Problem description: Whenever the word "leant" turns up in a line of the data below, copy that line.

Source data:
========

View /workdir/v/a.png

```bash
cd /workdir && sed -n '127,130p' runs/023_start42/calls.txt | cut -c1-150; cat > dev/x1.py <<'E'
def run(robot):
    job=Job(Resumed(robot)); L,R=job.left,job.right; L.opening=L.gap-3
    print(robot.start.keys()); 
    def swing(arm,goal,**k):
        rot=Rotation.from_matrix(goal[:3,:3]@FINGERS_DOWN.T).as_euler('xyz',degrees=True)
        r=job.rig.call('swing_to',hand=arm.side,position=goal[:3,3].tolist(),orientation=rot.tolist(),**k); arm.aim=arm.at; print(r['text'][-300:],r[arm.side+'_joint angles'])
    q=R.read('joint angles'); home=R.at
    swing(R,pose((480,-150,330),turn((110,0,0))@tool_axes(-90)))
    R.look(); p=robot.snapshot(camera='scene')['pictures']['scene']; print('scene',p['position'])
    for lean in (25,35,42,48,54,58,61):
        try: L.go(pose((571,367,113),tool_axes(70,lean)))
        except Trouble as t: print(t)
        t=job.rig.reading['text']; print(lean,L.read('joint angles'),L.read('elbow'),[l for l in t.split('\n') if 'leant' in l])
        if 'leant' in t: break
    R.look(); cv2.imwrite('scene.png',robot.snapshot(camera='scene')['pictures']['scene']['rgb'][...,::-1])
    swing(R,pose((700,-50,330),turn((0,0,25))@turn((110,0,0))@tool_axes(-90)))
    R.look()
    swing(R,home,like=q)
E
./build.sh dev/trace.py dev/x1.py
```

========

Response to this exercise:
        t=job.rig.reading['text']; print(lean,L.read('joint angles'),L.read('elbow'),[l for l in t.split('\n') if 'leant' in l])
        if 'leant' in t: break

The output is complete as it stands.